Used by Phenomena/Phonology/Studies/CoetzeePater2011.lean (English t/d-deletion; binary {retain, delete} outputs across 3 contexts).

theorem Core.Constraint.PartialOrderConstraints.picksAt_binary_iff_permDList_head_lt {Input : Type u_1} {n : ℕ} {Output : Type u_2} [DecidableEq Output] (cands : Input → Finset Output) (vp : Input → Output → Fin n → ℕ) (i : Input) (chosen other : Output) (h_two : cands i = {chosen, other}) (h_ne : chosen ≠ other) (σ : Equiv.Perm (Fin n)) : PicksAt cands vp σ i chosen ↔ ∃ x ∈ {k : Fin n | vp i chosen k < vp i other k}, (PermSubsetCombinatorics.permDList σ {k : Fin n | vp i chosen k ≠ vp i other k}).head? = some x

For binary candidate sets, PicksAt σ i chosen is equivalent to "the head of permDList σ D lies in Y", where D is the set of constraints distinguishing chosen from other and Y is the favoring subset (vp chosen < vp other).
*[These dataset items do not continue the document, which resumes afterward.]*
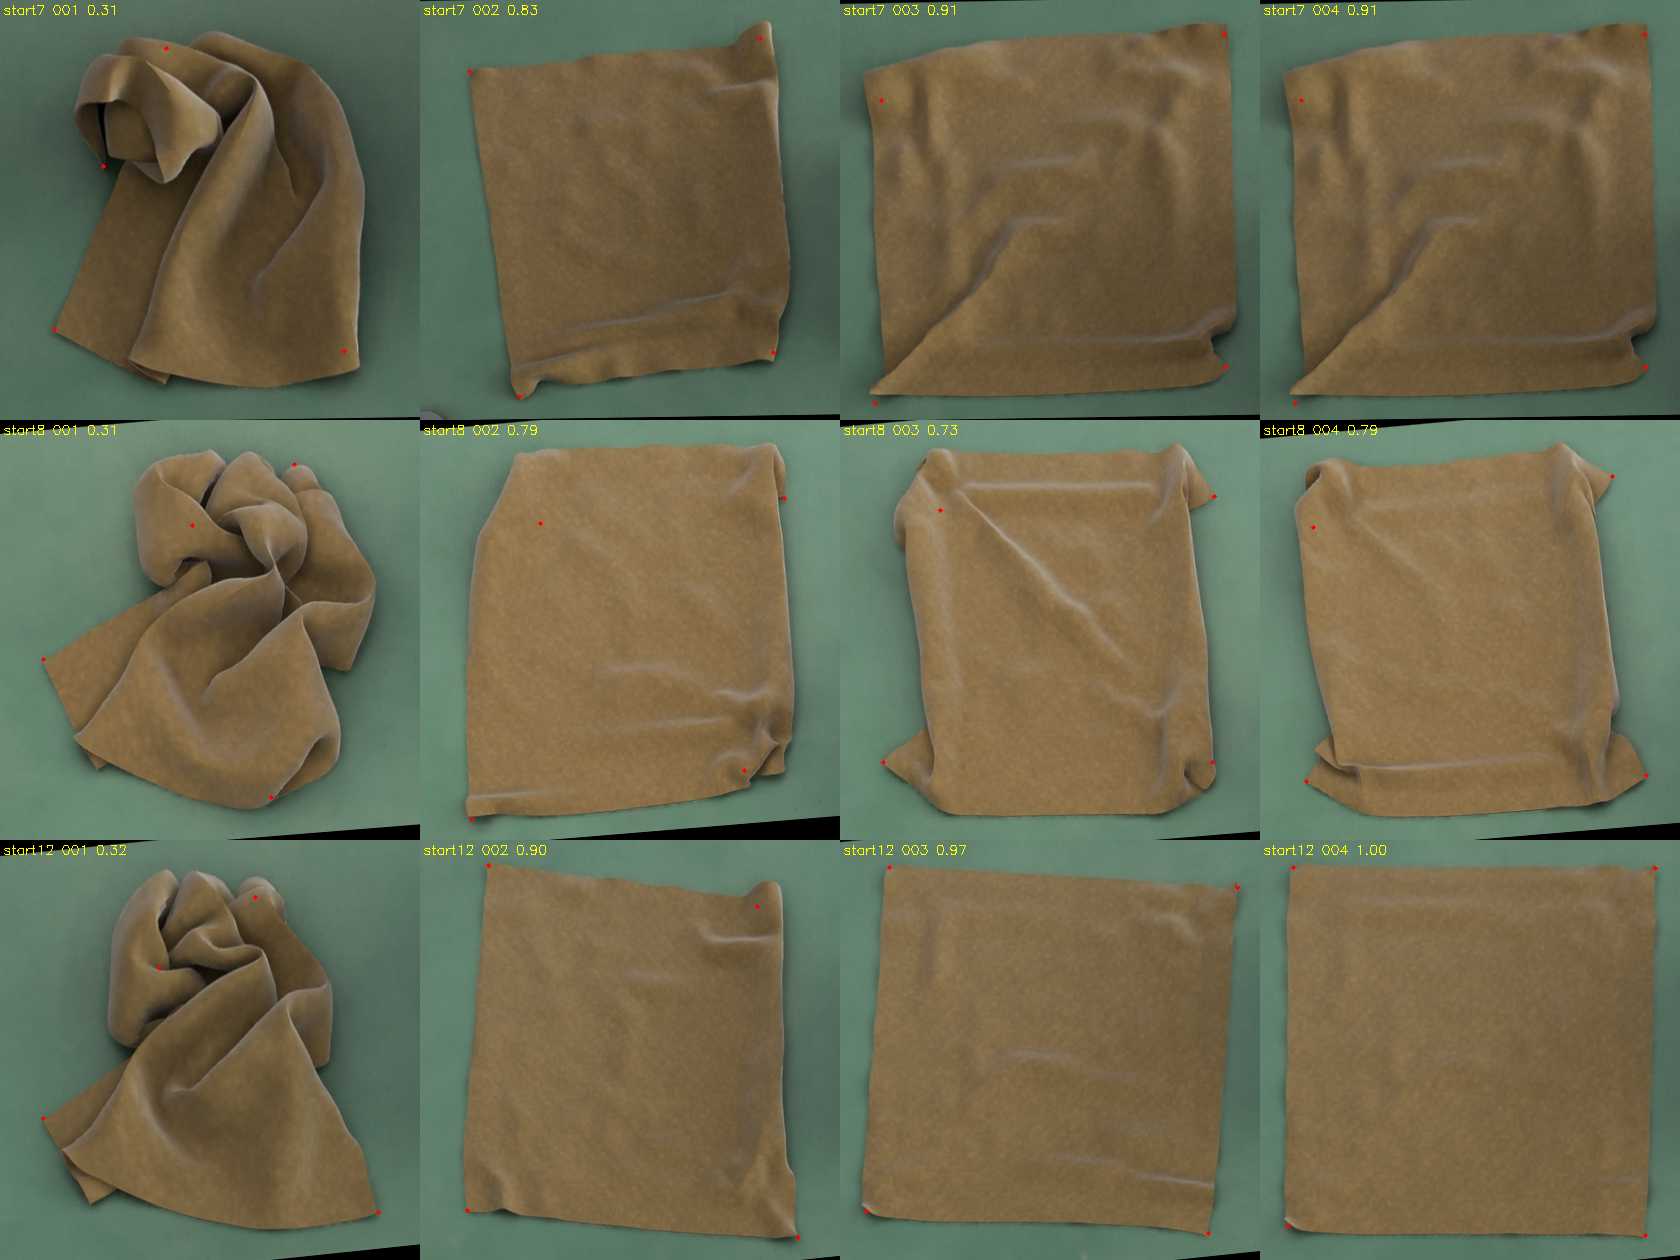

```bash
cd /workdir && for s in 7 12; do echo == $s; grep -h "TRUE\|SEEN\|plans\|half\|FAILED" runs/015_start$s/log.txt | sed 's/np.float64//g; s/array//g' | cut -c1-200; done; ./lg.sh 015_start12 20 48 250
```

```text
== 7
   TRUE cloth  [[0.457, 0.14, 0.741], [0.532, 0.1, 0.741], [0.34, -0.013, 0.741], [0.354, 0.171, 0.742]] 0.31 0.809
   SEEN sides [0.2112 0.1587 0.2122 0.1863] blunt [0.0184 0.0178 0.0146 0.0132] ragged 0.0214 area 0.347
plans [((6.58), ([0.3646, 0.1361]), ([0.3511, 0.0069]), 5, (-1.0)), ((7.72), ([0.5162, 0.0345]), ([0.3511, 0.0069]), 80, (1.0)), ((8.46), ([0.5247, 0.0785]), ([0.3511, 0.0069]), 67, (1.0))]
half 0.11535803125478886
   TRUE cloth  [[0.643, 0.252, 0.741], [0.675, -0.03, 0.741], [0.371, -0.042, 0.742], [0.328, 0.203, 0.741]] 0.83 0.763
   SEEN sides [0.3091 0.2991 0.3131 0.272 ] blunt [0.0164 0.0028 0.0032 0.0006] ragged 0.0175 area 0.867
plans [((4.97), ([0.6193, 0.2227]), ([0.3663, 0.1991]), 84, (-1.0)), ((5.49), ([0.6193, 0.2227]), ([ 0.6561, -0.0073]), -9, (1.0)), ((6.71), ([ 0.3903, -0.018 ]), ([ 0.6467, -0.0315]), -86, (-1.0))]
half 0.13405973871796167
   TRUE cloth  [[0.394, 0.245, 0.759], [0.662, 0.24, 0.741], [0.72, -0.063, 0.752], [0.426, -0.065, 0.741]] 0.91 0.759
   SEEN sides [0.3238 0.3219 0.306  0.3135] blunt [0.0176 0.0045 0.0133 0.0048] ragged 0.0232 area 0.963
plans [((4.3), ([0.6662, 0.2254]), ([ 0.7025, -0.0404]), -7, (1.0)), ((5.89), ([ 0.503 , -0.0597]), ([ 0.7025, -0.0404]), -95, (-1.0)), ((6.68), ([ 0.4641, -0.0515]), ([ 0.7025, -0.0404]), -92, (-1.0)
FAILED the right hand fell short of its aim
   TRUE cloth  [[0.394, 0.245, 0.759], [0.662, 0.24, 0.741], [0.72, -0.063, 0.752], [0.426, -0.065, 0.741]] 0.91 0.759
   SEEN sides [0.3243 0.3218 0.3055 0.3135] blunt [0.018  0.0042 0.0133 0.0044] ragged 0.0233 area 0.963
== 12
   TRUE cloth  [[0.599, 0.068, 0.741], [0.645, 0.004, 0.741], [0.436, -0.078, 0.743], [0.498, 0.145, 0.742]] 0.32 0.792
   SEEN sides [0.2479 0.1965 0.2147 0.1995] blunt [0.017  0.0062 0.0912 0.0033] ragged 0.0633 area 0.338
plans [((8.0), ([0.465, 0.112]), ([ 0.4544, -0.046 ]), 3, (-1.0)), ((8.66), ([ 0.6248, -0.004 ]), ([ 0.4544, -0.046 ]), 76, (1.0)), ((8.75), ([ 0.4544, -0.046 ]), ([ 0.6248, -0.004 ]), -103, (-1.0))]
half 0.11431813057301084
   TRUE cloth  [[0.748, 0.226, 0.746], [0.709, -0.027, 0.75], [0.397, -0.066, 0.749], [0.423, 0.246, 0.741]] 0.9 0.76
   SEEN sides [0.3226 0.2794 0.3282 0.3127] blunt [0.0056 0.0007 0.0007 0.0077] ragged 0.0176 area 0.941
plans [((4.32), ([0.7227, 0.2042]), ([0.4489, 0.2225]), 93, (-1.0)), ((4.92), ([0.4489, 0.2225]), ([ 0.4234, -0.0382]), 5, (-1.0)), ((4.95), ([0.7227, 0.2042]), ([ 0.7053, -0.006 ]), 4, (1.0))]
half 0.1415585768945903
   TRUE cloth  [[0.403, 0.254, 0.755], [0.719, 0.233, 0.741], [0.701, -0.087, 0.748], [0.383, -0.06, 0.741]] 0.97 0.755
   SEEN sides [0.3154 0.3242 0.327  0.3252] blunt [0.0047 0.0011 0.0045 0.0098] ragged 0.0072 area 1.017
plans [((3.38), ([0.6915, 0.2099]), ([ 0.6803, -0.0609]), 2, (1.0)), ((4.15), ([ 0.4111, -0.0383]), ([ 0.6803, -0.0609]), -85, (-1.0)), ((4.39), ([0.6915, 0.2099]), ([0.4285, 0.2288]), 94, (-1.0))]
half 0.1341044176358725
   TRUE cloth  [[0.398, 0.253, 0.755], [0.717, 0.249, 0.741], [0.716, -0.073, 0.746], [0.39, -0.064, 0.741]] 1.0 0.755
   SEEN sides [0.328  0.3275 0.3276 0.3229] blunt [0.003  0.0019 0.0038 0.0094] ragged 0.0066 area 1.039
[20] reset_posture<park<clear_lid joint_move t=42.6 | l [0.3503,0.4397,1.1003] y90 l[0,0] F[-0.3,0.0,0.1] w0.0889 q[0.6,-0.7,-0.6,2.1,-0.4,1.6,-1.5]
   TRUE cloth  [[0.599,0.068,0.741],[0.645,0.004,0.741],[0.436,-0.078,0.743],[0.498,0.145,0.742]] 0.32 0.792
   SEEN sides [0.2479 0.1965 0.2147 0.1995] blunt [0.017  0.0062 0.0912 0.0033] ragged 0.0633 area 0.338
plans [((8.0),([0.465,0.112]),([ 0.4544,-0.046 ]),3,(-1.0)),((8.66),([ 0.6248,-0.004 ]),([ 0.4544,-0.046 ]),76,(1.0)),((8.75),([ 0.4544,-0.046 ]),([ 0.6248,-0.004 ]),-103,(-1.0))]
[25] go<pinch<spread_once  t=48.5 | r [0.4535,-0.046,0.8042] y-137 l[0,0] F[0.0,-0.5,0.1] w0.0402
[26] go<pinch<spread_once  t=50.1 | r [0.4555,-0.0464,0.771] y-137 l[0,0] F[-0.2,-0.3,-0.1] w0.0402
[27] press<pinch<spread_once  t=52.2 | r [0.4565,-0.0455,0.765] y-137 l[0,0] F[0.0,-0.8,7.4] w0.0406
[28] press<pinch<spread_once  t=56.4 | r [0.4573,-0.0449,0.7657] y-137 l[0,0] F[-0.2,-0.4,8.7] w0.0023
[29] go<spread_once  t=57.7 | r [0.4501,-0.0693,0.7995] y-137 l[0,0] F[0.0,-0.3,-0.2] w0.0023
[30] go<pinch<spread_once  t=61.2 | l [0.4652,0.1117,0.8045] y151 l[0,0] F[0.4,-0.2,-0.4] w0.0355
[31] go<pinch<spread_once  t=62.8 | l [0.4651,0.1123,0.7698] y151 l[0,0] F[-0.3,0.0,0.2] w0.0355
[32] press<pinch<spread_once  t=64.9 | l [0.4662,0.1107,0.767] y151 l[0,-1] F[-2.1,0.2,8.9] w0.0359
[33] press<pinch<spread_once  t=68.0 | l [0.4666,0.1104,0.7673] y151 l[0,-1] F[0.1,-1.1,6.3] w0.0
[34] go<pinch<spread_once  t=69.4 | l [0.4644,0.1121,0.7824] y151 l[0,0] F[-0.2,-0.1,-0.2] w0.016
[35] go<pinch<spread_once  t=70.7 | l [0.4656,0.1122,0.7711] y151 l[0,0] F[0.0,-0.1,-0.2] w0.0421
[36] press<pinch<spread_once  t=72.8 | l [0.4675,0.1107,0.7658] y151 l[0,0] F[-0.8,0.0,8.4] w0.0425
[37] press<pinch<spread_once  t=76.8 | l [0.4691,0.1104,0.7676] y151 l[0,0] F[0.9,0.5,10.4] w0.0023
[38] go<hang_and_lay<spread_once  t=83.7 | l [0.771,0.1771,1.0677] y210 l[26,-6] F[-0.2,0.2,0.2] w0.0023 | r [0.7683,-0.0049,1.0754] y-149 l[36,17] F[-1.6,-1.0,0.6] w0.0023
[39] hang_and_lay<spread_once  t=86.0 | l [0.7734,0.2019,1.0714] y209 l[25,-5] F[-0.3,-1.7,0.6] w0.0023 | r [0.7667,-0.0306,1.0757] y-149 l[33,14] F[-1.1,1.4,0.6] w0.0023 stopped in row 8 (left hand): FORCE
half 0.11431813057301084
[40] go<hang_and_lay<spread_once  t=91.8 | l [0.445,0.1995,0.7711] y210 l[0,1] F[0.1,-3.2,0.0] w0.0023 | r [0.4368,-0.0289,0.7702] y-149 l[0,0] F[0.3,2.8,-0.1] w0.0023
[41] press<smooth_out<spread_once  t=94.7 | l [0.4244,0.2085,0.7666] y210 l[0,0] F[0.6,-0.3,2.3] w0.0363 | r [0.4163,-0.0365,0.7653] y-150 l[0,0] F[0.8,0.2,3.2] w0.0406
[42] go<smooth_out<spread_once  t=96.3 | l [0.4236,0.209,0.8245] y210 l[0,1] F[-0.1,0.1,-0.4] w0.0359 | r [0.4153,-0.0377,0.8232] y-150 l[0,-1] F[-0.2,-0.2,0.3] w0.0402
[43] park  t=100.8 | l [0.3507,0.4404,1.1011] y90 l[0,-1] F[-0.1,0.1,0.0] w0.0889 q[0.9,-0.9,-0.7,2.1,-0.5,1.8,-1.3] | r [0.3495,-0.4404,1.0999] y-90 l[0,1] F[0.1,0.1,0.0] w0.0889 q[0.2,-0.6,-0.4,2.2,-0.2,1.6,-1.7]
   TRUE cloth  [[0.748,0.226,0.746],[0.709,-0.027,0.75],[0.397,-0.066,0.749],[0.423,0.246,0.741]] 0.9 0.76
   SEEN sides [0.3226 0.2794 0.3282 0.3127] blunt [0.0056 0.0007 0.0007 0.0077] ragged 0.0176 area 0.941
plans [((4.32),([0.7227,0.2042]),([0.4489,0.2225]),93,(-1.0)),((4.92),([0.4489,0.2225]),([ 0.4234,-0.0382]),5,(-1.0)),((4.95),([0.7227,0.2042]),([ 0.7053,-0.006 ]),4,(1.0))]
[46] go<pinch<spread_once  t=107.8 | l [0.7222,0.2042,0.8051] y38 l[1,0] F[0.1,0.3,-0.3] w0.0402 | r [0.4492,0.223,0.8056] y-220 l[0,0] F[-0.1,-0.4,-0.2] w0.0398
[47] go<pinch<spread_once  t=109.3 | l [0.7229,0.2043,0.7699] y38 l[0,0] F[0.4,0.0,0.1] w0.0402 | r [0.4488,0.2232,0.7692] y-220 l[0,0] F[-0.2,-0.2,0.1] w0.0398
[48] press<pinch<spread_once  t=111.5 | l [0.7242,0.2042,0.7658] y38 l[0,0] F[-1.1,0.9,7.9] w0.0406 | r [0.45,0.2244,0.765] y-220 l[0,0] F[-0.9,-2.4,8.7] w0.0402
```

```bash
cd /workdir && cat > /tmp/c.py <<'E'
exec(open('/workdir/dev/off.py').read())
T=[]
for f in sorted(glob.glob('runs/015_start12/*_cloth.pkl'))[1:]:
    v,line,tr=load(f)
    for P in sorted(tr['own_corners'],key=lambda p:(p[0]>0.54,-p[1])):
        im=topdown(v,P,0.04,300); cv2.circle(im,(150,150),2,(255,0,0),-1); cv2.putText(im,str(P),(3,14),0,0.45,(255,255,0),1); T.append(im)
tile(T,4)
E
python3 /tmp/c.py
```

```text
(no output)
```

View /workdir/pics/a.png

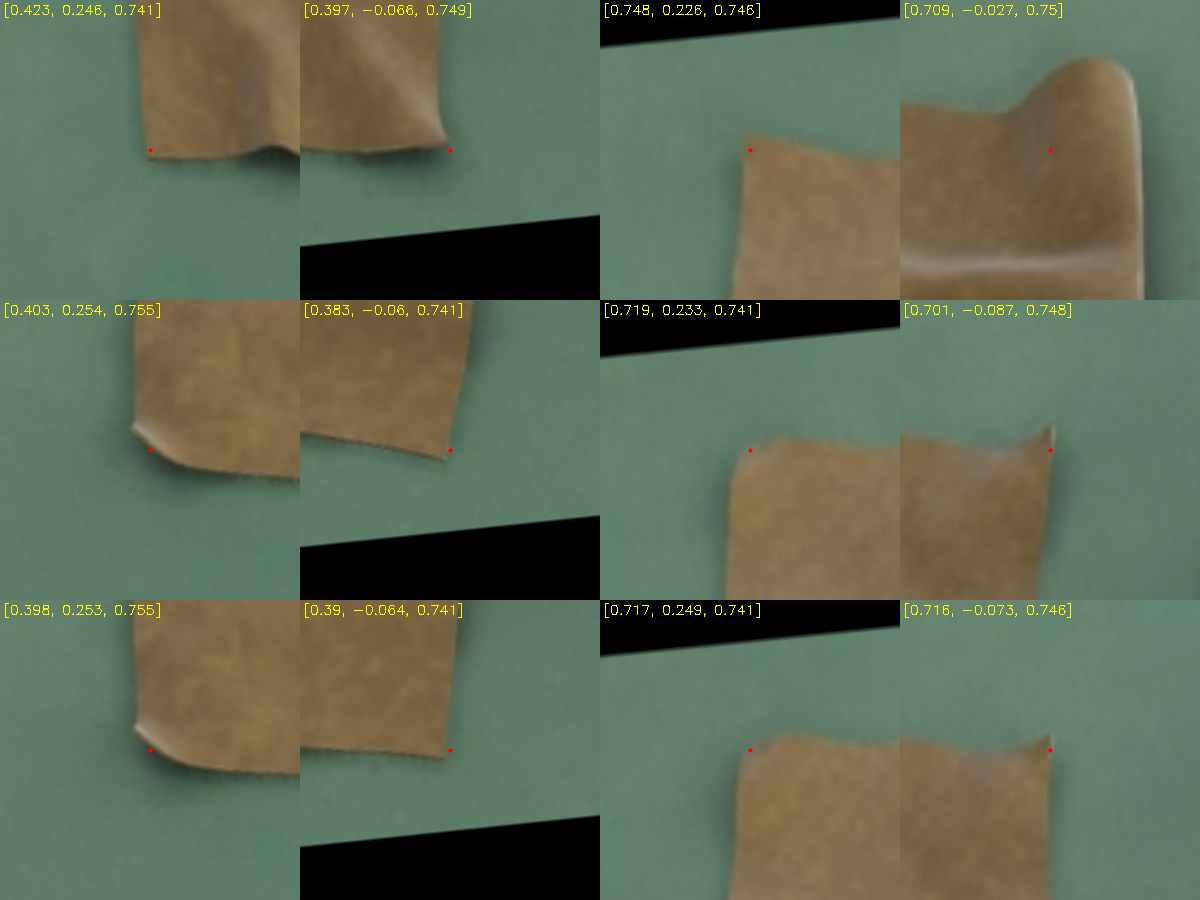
The bridge uses permDList_head_eq_some_iff + permToList_split_at + permToList_eq_append_cons_imp_apply (substrate) to translate between LexStrictlyBetter's ∃k form and the head-in-Y characterization.

theorem Core.Constraint.PartialOrderConstraints.picksAt_rate_eq {Input : Type u_2} {Output : Type u_3} [DecidableEq Output] {n : ℕ} (cands : Input → Finset Output) (vp : Input → Output → Fin n → ℕ) (i : Input) (chosen other : Output) (h_two : cands i = {chosen, other}) (h_ne : chosen ≠ other) (D Y : Finset (Fin n)) (h_D : ∀ (k : Fin n), k ∈ D ↔ vp i chosen k ≠ vp i other k) (h_Y : ∀ (k : Fin n), k ∈ Y ↔ vp i chosen k < vp i other k) : ↑{σ : Equiv.Perm (Fin n) | PicksAt cands vp σ i chosen}.card / ↑n.factorial = ↑(Y ∩ D).card / ↑D.card

Closed-form rate for binary pocPredict under the discrete partial order: when cands i = {chosen, other}, the fraction of all n! permutations that pick chosen for input i equals |Y ∩ D| / |D|, where D is the distinguishing set (constraints where vp differs) and Y is the favoring set (constraints where chosen has fewer violations).

Combines picksAt_binary_iff_permDList_head_lt (the bridge from PicksAt to head-of-permDList) with Core.Constraint.PermSubsetCombinatorics.perm_filter_head_in_rate (the rate form of the closed-form combinatorics).

Consumed by Phenomena/Phonology/Studies/CoetzeePater2011.lean (binary {retain, delete} over Fin 4) and Phenomena/Phonology/Studies/Zuraw2010.lean (binary {yes, no} over Fin 6).